# Prove that if $a$ is a root of $fg$, $a$ is a root of $f$ or $a$ is a root of $g$.

Let $$R$$ be an integral domain, $$f, g \in R[x], a \in R$$. Prove that if $$a$$ is a root of $$fg$$, then $$a$$ is a root of $$f$$ or $$a$$ is a root of $$g$$.

My attempt (edited):

pf. Let $$R$$ be an integral domain, $$f, g \in R[x], a \in R$$. If $$a$$ is a root of $$fg$$, then $$fg(a)$$ = 0. Since $$R$$ is an integral domain, a nonzero non-unit $$r \in R$$ is irreducible if for all $$a, b \in R$$ such that $$r = ab$$, either $$a$$ or $$b$$ is a unit. Hence if $$a$$ is a root of $$fg$$, $$b$$ must be a unit. Thus, $$b^-1 \in R$$ and so $$b^-1fg = abb^-1$$. Hence, $$a = b^-1fg$$. Thus, $$fg \vert a$$ so $$a$$ must divide $$f$$ or $$g$$.

I am not too sure about the last couple of statements. Would appreciate any feedback!

• I'm sorry to say your proof is way off. You may want to check the definition of what it means for an element $c \in R$ to be a root of a polynomial $h$ in $R[x]$.
– D_S
Nov 24 '19 at 4:04
• So, $2$ is a root of $f(x)=x^2-x-2$. What do you conclude? Nov 24 '19 at 4:06
• From the point $a |fg$, which makes no sense, you have not done anything right. Nov 24 '19 at 4:12
• @TedShifrin $f(2)$ = 0. Nov 24 '19 at 4:22
• Well, sure. You are supposed to conclude more. Say something about factors of $f(x)$. Nov 24 '19 at 4:25

If $$a \in R$$ is a root of

$$f(x)g(x) \in R[x], \tag 1$$

then

$$f(a)g(a) = fg(a) = 0; \tag 2$$

now if

$$f(a) \ne 0 \ne g(a), \tag 3$$

then since $$R$$ is an integral domain we have

$$f(a)g(a) \ne 0; \tag 4$$

but this contradicts (2); thus (3) is false and hence

$$f(a) = 0 \; \text{or} \; g(a) = 0; \tag 5$$

that is, $$a$$ is a root of at least one of $$f(x)$$, $$g(x)$$.

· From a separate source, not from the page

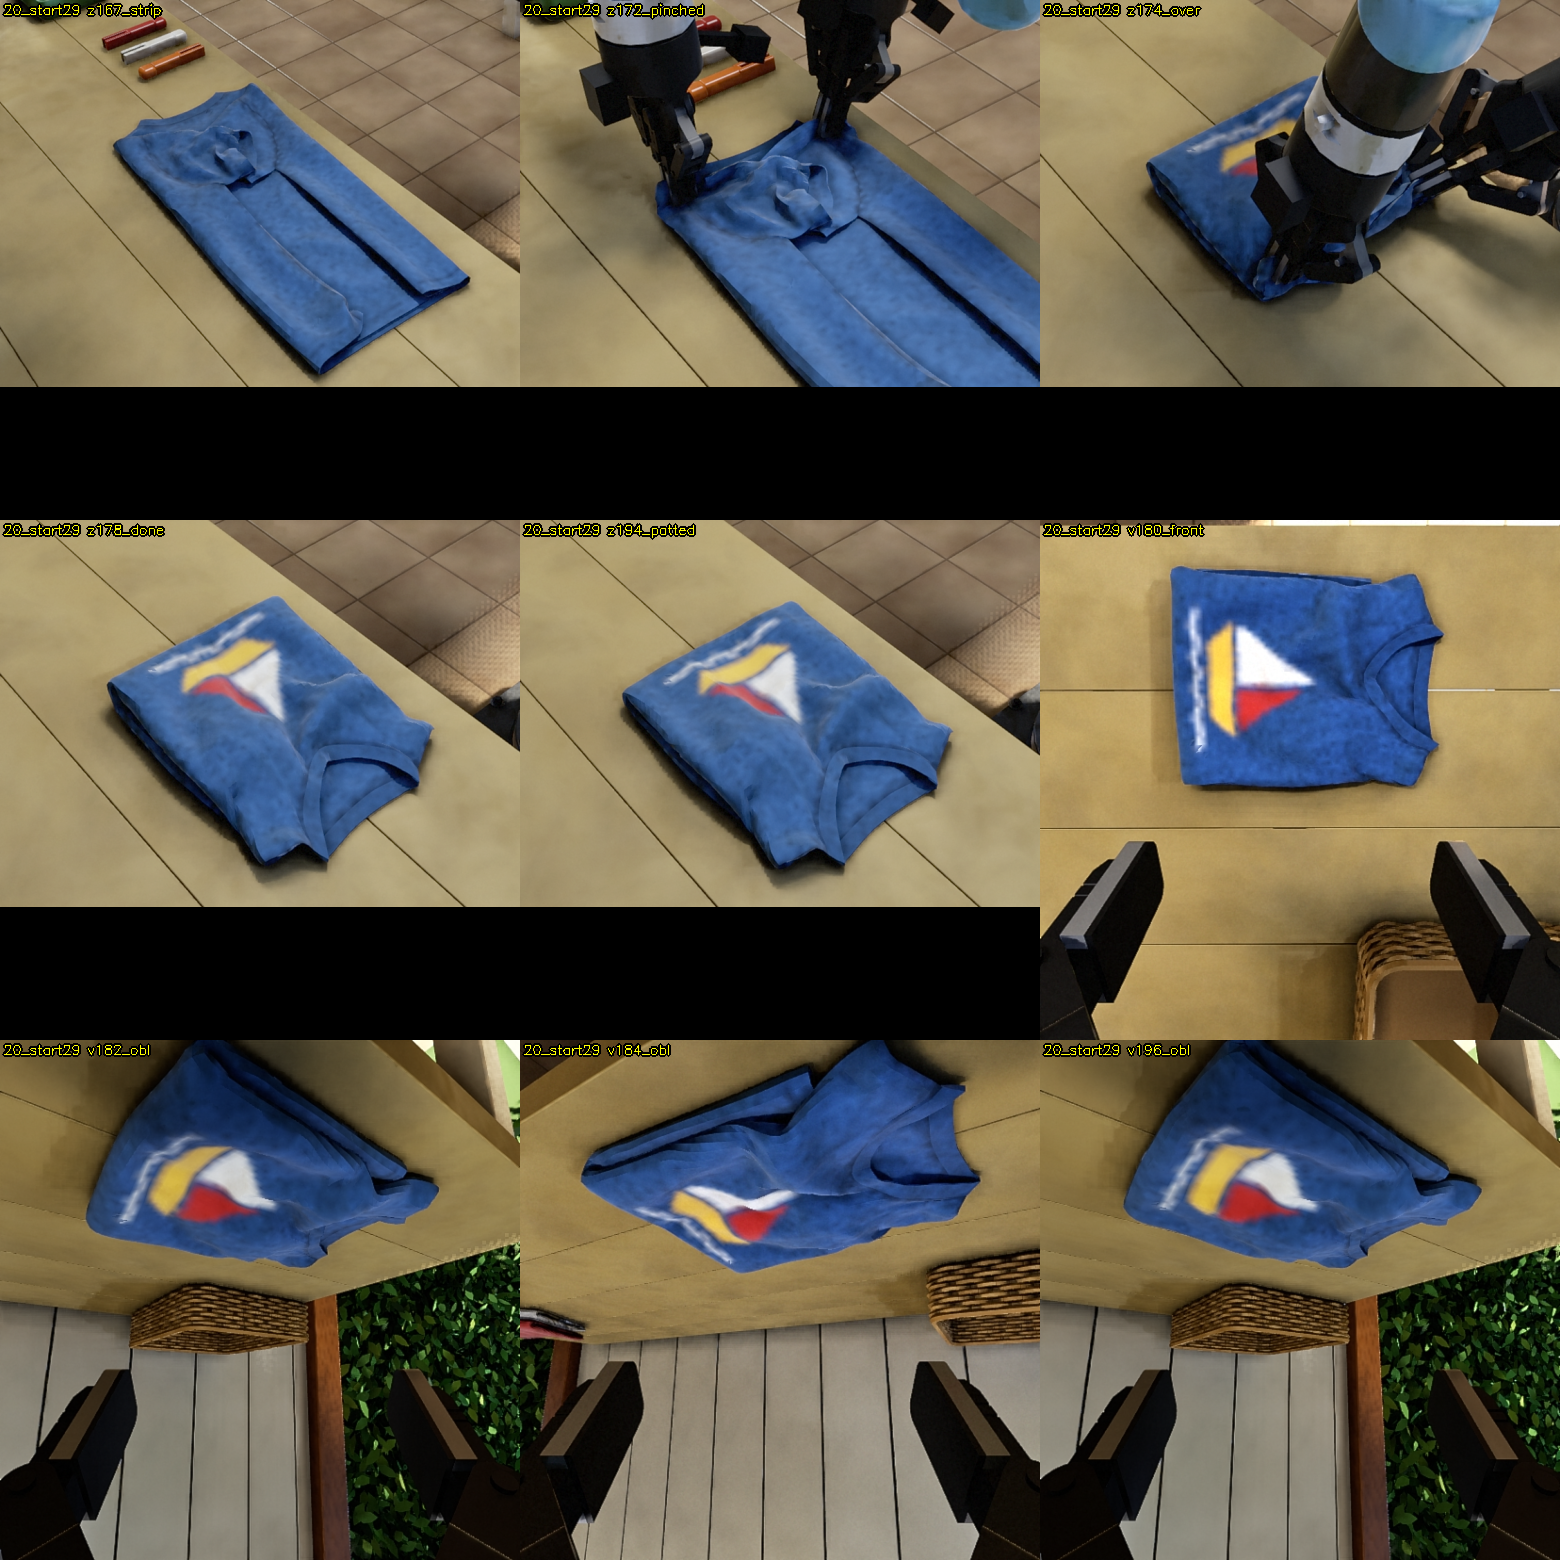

• Thank you for your detailed response. Would I necessarily need a proof by contradition though? After stating that $fg(a)$ = 0, could I simply state "Since $R$ is an integral domain, $f(a)g(a)$ = 0. Hence, either $f(a)$ = 0 or $g(a)$ = 0. Therefore $a$ is a root of $f$ or $a$ is a root of $g$." Nov 25 '19 at 0:33
• @yagayeet: your argument is fine; reductio ad absurdum is not necessary. Cheers! Nov 25 '19 at 1:41

Let $$R$$ be an integral domain, $$f,g\in R[x],$$ $$a\in R.$$ If $$a$$ is a root of $$fg,$$ then $$fg(a) = 0.$$ Since $$R$$ is an integral domain, a nonzero non-unit $$r\in R$$ is irreducible if for all $$a,b\in R$$ such that $$r=ab,$$ either $$a$$ or $$b$$ is a unit.

All of this is fine.

Hence if $$a$$ is a root of $$fg$$, $$b$$ must be a unit.

A stylistic comment: at this point, you haven't defined what $$b$$ is, but you start talking about it as if your reader will know what it is. How does $$b$$ relate to $$f,$$ $$g,$$ and $$a$$? You defined what it means for an element $$r\in R$$ to be irreducible in general, but now you seem to be applying it without explaining what you're assuming is irreducible.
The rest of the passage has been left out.